July 23, 2008 @ 11:01 pm
Socrates And Plato – The Return
It is an evening of cool winter breeze flowing through the small gaps amidst the blocks of stone and pillars that define an ancient architecture. A small leaf trying to grow out of a crumbling rock on the side walls of a building is shivering and going green. The building overlooks a courtyard, which has a chiseled fountain right in the middle and the grass on the ground is as close to a carpet as can be created by a hand made lawn mover used by strong labourers.
From the other end of the lawn, our carriers of knowledge and truth appear to walk towards the fountain. The white and brown robes flutter in the breeze, under the furtive eyes of the shaky green leaf. The brown robe speaks first, while looking at the mountains in the distant.
“So we are back here eh?”, Plato in the brown robe says.
“Looks like. Or should I use the modern day phrase Appears so?“, the white robe replies solemnly.
“Quite some time has passed since we last figured here. What do you think might have changed?”
“A lot. And the same time, nothing at all”, Socrates speaks in a fluent diction without any hesitation whatsoever.
Alright, time to ask the question, thinks Plato.
“And what does that mean?”
“Time is a concept of the mind, of the universe, of the atom. It stands still when you do nothing, it moves when you try to measure it.”
“Didn’t know it was all that simple. Anyway, so we are back here and free to do what we want, once again.”
“Freedom is nothing. And freedom is everything”, said the white one has he moved towards one of the open corridors on his right. There, hanging from the top of the flat roof, was a cage with a bright green talking parrot. Plato never quite understood what the talking parrot spoke. Probably because it always spoke Greek.
Plato, trying to one-up his master, “Isn’t freedom a great thing to have?”
“Depends”, answered Socrates who was instantly unhappy with himself for using that word which was made popular by new age MBA graduates.
“Freedom is a perception, like the rest of the world”, Socrates added to cover up for his earlier answer.

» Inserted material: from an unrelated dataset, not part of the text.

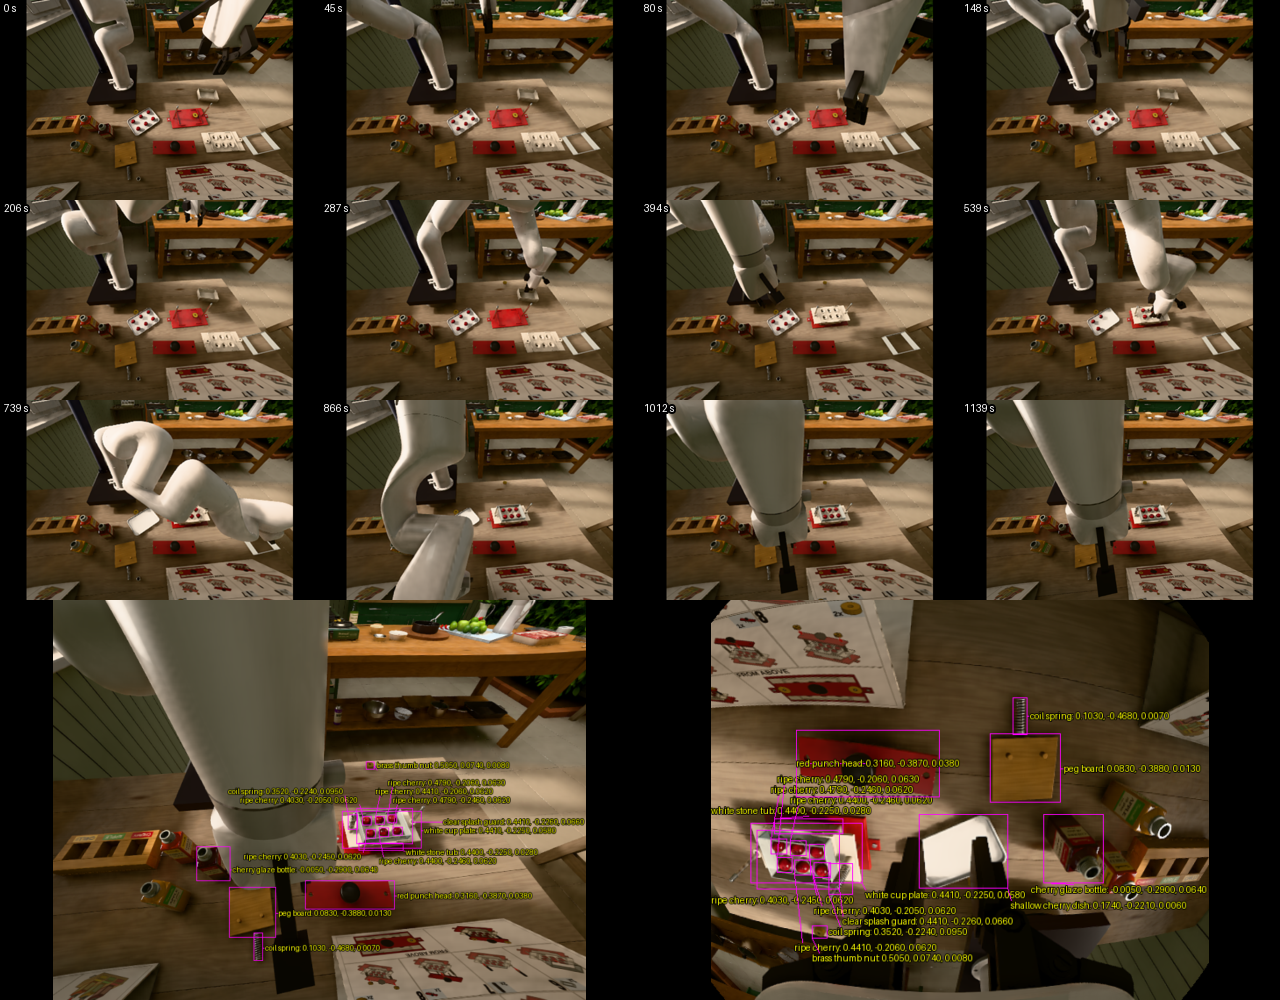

“Of course not. I mean, look at this parrot. Wouldn’t it be happy to be let free? Wouldn’t it love to have the freedom to fly above the mountains and eat fresh green yucky things crawling on those lovely trees out there?”
“What if the parrot is in love with the cage?”, Socrates asked.
A momentary pause sets in and tries to restrain time from flowing. Plato experiences that sublime enlightenment moment which he has by now got used to.
What if the parrot is in love with the cage, Plato thinks to himself.
“Ah, I get it master. If the parrot is in love with the cage, then he being free out there in the mountains eating those fresh green yucky things crawling on those lovely trees wouldn’t make him happy would it? Brilliant. Absolutely brilliant. Freedom is a perception. Brilliant.”
“You used the word happy in what you just said. Now happiness is a different story, for some other day.”
“Yeah. So, we are in love with this place and that is our freedom”, says Plato.
“Yeah”, says Socrates and walks off into the corridors which have had the privilege to serve this profound master of knowledge for so many years.
“Yeah. We love this place. We are free”, Plato murmured to himself as though familiarizing something to remember for long.
They both walk off into the depths of the corridor to discuss happiness, which, of course will be a different story here.
Ladies and gentlemen, welcome to the return.